Effects of I-V Measurement Parameters on the Hysteresis Effect and Optimization in High-Capacitance PV Module Testing

In high-efficiency crystalline silicon photovoltaic (PV) modules, the internal capacitance may lead to a strong hysteresis effect in current-voltage (I-V) measurements. This hysteresis introduces a significant error in measurement results. This work investigates the nature of the hysteresis error (epsilon) variation caused by different measurement parameters in the I-V measurement. The effects of the I-V measurement parameters on the hysteresis error of a silicon heterojunction PV module were investigated through some comparative tests.
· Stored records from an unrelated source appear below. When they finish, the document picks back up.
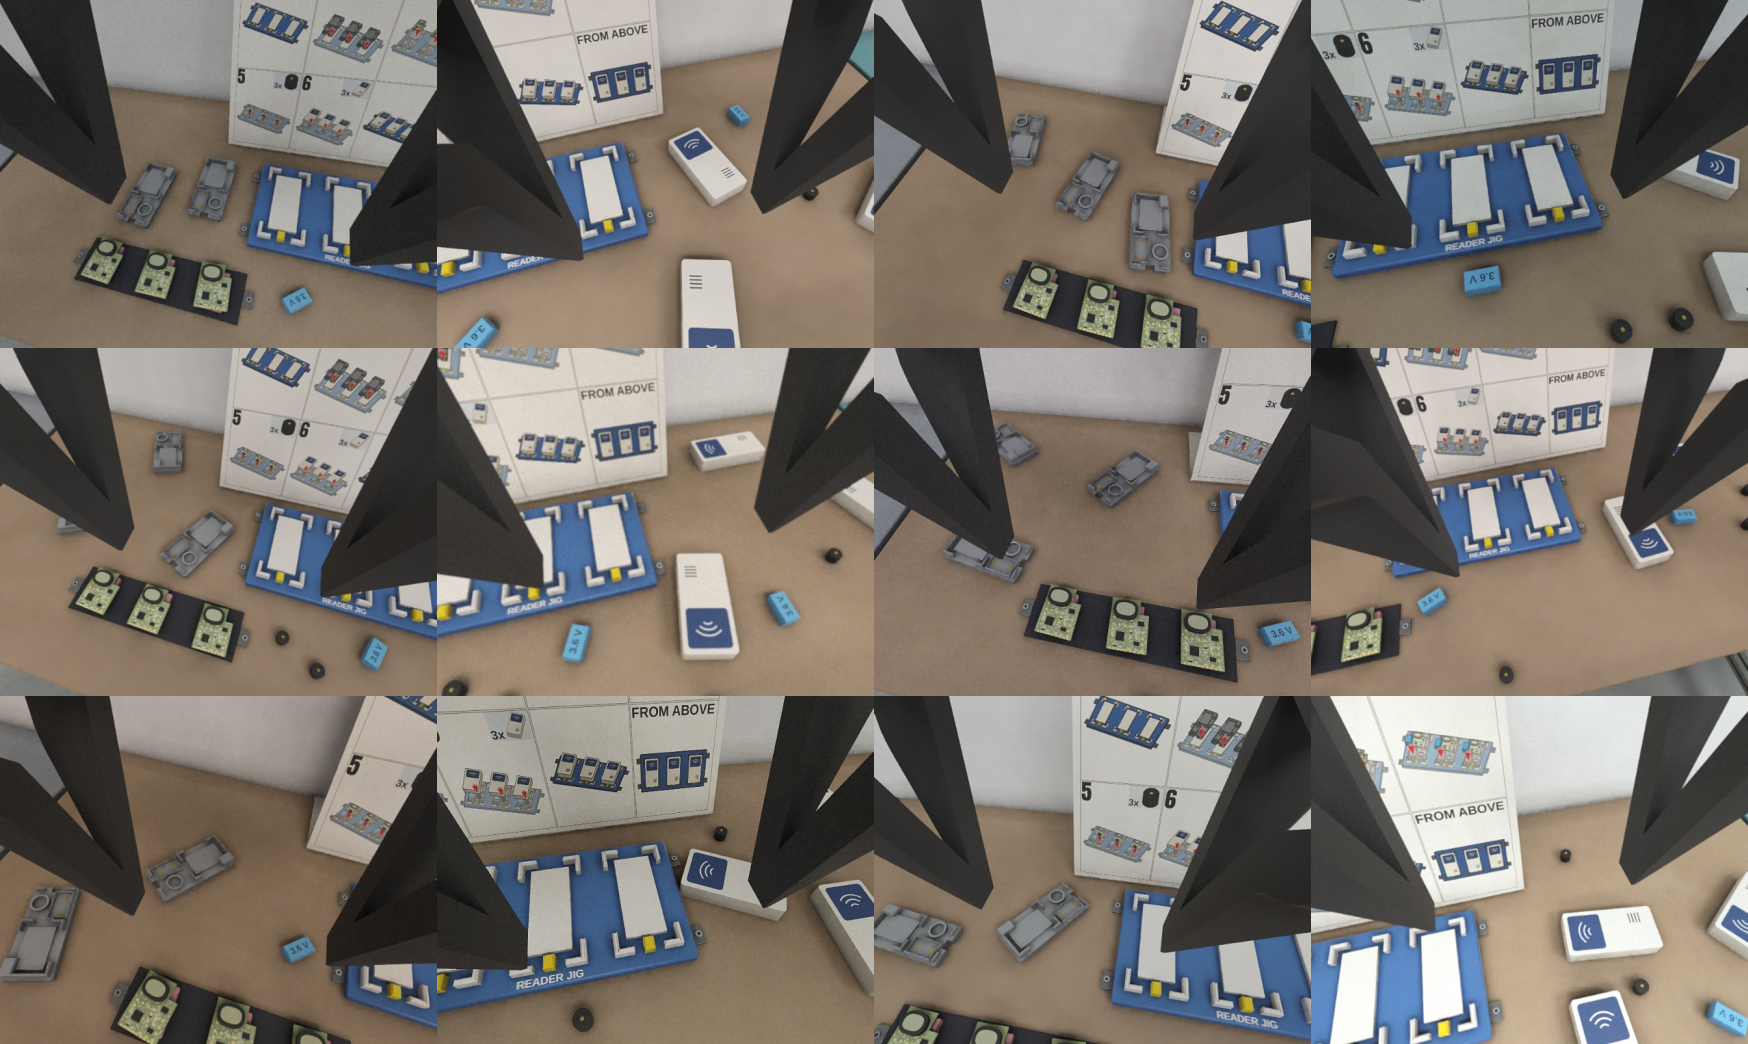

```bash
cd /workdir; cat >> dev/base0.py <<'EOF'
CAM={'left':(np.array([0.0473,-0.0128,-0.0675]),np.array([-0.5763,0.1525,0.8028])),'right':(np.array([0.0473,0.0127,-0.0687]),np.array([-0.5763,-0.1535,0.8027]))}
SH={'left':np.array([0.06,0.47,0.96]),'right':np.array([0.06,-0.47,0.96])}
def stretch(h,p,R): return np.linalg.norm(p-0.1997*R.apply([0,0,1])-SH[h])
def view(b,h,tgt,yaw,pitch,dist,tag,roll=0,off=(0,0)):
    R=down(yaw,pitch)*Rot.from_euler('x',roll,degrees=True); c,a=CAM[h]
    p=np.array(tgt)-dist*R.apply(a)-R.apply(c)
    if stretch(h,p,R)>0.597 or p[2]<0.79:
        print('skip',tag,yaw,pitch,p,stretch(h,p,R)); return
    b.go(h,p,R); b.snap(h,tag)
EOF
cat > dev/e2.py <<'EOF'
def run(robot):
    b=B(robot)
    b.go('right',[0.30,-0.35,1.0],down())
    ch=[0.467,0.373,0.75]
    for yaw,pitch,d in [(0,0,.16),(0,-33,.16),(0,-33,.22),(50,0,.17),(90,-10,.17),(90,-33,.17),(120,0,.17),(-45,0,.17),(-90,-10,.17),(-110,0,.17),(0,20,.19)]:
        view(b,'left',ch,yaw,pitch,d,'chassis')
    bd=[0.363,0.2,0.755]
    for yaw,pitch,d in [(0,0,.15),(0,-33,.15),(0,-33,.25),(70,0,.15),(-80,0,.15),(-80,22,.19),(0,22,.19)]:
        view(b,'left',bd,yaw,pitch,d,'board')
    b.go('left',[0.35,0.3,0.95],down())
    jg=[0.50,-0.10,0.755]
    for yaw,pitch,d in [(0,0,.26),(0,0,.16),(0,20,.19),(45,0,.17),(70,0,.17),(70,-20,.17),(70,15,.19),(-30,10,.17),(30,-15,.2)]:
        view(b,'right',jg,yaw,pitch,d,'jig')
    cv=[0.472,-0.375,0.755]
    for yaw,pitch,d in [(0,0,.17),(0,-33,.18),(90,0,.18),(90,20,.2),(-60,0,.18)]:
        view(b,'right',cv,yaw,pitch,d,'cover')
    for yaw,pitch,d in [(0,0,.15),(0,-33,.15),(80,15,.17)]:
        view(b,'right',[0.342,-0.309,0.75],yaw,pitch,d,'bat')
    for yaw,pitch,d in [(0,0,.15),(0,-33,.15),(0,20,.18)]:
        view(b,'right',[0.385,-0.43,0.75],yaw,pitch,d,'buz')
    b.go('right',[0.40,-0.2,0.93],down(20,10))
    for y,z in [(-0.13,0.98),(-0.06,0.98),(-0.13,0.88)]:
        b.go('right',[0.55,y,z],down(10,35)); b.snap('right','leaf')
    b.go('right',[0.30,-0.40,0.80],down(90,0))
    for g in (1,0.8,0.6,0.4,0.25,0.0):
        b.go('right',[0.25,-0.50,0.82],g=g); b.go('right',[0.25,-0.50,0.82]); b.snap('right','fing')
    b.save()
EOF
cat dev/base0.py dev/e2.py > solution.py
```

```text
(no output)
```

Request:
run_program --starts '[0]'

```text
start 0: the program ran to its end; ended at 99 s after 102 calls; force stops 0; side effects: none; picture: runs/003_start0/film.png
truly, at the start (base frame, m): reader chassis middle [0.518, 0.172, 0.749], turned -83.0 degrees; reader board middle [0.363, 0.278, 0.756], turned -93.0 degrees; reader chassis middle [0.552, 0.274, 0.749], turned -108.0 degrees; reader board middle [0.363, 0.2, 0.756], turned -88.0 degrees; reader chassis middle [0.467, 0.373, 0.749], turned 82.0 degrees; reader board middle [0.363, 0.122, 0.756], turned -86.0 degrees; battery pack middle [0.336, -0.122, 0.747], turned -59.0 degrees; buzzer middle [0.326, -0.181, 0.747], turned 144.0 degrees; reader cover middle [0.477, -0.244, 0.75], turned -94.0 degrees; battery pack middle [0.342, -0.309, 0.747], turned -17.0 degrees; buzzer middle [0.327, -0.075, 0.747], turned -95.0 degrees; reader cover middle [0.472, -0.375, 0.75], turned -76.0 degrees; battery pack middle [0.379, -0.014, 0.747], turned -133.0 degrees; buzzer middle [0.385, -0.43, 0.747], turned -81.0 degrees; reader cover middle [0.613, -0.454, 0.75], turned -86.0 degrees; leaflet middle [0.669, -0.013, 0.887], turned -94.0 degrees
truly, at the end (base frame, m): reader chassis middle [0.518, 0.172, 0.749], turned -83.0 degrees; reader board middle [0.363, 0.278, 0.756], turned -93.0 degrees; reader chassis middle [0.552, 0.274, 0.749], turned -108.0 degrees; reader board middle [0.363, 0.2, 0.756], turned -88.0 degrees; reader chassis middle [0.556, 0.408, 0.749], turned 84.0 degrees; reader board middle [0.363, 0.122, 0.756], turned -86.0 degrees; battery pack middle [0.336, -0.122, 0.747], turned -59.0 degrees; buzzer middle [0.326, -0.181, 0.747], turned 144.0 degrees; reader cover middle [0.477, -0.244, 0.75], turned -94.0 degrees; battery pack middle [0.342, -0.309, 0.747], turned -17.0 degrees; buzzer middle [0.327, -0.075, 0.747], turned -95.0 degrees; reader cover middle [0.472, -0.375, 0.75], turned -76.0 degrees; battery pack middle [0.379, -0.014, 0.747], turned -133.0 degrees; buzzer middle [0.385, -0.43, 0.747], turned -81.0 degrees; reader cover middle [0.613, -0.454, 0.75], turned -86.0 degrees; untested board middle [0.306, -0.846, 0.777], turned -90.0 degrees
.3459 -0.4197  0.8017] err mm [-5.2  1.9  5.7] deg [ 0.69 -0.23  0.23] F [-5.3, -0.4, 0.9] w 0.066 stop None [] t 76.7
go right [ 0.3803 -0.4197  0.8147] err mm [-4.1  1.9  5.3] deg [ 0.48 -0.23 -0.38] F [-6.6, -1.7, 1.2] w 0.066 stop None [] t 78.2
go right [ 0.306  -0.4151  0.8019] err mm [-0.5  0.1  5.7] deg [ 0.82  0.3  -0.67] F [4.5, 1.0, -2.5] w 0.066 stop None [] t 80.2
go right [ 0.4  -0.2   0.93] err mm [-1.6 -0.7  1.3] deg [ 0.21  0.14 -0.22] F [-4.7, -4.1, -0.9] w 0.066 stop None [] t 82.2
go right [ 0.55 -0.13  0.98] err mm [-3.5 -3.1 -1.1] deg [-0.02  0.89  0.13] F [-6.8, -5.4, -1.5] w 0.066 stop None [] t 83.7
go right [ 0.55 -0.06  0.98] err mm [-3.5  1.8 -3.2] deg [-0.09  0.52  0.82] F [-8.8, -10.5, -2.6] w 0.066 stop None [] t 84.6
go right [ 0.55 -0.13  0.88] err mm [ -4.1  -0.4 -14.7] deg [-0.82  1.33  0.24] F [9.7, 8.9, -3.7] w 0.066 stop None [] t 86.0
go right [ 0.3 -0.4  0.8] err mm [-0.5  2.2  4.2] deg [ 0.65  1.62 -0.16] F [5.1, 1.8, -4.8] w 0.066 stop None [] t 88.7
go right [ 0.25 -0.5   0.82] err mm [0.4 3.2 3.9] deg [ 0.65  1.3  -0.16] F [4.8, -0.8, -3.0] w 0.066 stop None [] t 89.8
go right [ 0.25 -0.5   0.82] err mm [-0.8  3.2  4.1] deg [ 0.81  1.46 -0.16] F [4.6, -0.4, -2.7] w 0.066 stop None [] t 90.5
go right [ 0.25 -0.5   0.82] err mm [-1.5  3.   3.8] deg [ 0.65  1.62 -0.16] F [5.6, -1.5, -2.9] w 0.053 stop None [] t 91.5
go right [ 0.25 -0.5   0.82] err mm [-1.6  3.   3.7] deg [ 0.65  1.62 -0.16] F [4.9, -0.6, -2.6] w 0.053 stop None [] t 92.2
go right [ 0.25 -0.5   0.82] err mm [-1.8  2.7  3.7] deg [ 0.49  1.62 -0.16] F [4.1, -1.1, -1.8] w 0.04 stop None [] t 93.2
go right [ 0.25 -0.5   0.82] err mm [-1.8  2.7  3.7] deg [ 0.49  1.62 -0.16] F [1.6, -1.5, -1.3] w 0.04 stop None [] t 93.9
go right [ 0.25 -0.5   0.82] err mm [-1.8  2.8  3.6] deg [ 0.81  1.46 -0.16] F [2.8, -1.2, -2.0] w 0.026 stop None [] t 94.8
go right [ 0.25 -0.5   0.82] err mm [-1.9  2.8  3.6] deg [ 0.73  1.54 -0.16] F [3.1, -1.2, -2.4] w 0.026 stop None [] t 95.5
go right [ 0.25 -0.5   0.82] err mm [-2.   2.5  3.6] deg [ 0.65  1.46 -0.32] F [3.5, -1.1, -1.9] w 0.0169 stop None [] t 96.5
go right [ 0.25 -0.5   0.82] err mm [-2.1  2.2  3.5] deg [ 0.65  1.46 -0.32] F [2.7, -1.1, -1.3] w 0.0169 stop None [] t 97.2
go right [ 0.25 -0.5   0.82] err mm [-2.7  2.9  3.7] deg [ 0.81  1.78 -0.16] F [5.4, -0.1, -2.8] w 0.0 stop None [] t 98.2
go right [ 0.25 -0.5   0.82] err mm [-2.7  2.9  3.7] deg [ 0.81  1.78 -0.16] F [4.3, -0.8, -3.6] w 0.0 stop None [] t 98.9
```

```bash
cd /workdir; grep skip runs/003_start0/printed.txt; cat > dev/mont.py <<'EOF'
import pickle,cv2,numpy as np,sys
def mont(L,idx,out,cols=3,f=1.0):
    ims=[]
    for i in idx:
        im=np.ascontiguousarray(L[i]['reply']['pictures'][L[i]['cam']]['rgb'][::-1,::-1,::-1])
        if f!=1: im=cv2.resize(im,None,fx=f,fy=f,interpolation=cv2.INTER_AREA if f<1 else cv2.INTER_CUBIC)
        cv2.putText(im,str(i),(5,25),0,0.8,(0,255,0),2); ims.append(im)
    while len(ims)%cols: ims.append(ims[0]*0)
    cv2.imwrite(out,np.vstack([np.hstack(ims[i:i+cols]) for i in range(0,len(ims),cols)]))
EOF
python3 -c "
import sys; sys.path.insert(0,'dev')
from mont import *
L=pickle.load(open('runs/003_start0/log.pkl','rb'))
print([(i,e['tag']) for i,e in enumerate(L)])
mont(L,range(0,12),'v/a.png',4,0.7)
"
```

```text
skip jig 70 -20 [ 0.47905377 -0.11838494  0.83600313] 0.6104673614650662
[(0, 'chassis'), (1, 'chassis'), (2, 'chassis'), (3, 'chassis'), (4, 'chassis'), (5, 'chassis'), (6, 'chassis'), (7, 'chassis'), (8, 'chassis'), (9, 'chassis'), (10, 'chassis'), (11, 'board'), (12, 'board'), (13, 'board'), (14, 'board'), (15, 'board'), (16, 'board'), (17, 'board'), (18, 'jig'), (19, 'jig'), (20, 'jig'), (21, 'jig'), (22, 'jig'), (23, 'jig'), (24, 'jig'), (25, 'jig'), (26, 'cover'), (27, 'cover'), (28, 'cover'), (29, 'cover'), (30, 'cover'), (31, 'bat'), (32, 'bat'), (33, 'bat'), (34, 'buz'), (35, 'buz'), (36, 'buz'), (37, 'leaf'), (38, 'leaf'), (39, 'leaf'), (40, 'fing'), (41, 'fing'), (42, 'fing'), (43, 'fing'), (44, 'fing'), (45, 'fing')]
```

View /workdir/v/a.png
Among all the parameters, the number of sweep points (N) and the voltage hold time (T-h) of each sweep point are the most important factors affecting the value of the hysteresis error in I-V measurements. With the same total T-h, the epsilon variation canbe expressed as a single-peak curve with the increase of N. With the same T-h for each point, epsilon increases in proportion to the reciprocal of N. To explain the origin of the theoretical relation among e, T-h, and N, an analytical equation was derived according to the diode model circuit and first-order circuit analysis method. Based on the derived equation, a parameter-setting optimization method for high-capacitance PV module measurements is proposed to precisely control the hysteresis error through certain simple pretests.